「空における忠実な証人」
最初の人間が地上で生活するようになるずっと以前から,月は夜空に明るく輝いてきました。昔は多くの人が月を女神として崇拝していました。ギリシャの著述家プルタルコスは,罪のない魂は死後,最終的に月へ行くと述べました。バルト神話において月は男性であり,太陽の夫です。夫婦げんかが起きて,月は妻から逃げ,天空で妻と共に現われることがめったになくなった,ということです。
今日,恋人どうしの若者たちは ― もちろん,さほど若くない恋人たちも ― 月を見上げてロマンチックな考えに浸ります。

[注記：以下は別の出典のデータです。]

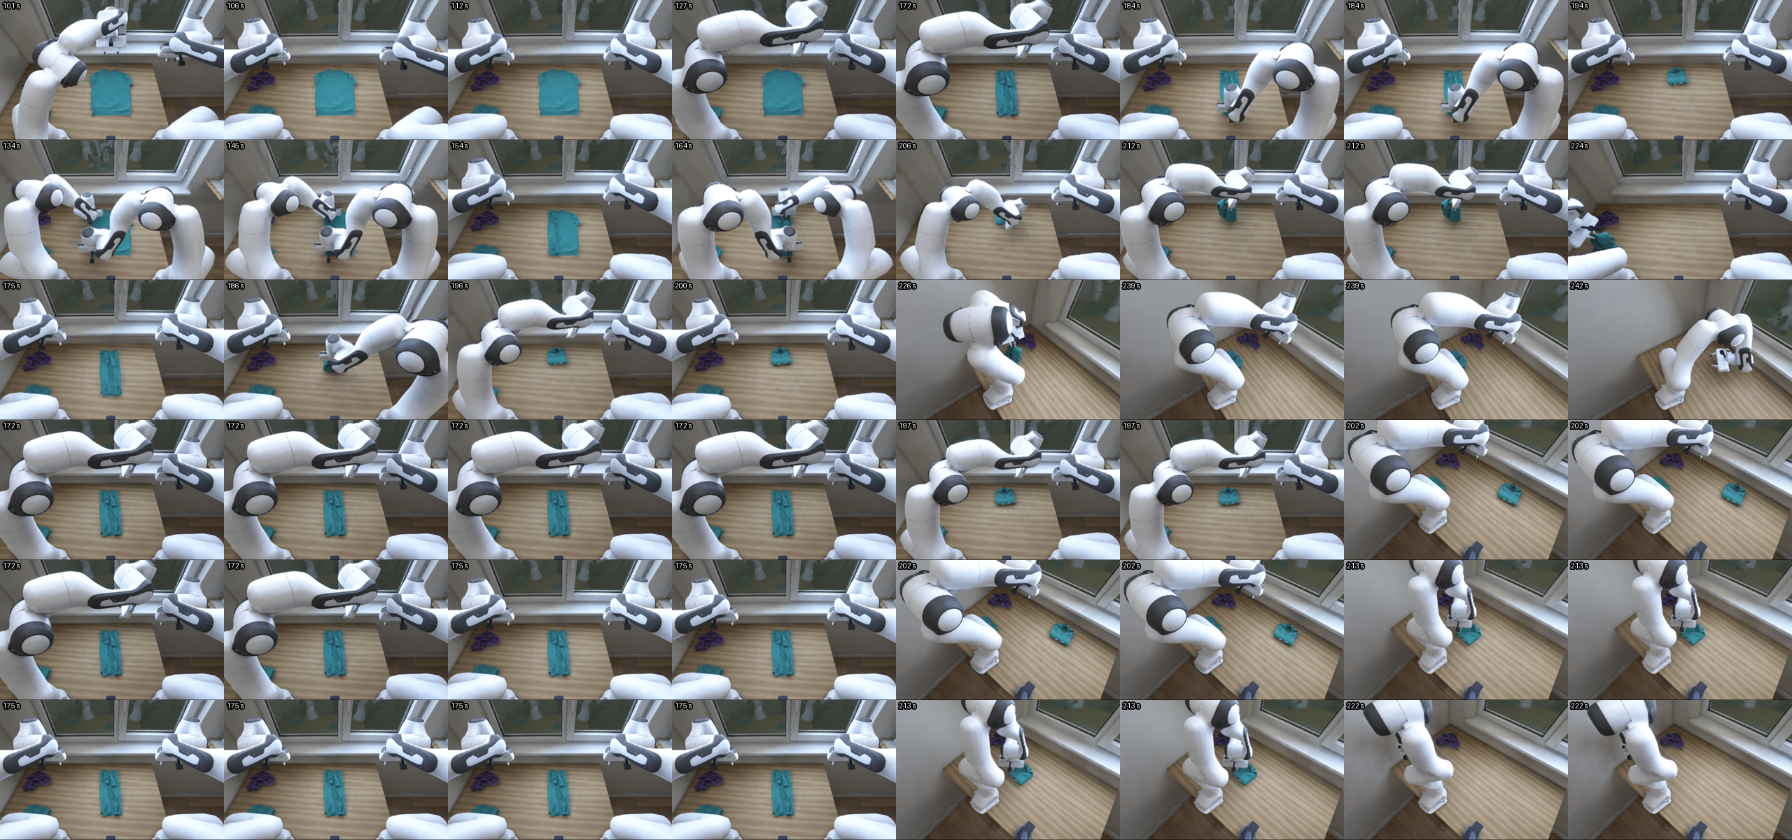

1960年代に科学者たちは巨額の費用を投じて人間を月に送り込み,彼らは研究用に岩石を幾らか持ち帰りました。月に関して一つのことは確かです。毎日,時間どおりに月は昇ったり沈んだりします。月は定められた軌道を大変正確に運行するため,数千年前の月の満ち欠けや月食を割り出すことができるのです。
イスラエル人が月を見て思い出したのは,あるすばらしい事柄です。神はダビデの王朝が終わりを迎えることはないと約束されました。そして,「それ[ダビデの胤]は月のように定めのない時にわたって堅く立てられる。空における忠実な証人のように」と言われました。(詩編 89:35-37)この約束は「ダビデの子」であるイエスに関連して成就しました。(ルカ 18:38)イエスは死後,不滅の霊者として復活させられ,天に上られました。(使徒 2:34-36)後には神の天の王国の王として立てられました。(啓示 12:10)その王国は今や支配を始めており,「定めのない時に至るまで続きます」。(ダニエル 2:44)こうして,ダビデ王朝を代表する不滅の方であられるイエスは,「空における忠実な証人」である月のようにいつまでも生き続けます。
ですから,夜空に明るく輝く月をご覧になる時は,神がダビデになさった約束を思い出してください。そして,神の王国が今や支配しており,永遠に支配を続けることを感謝してください。王国の支配は神の栄光となり,忠実な人類に永遠にわたって祝福をもたらすのです。―啓示 11:15。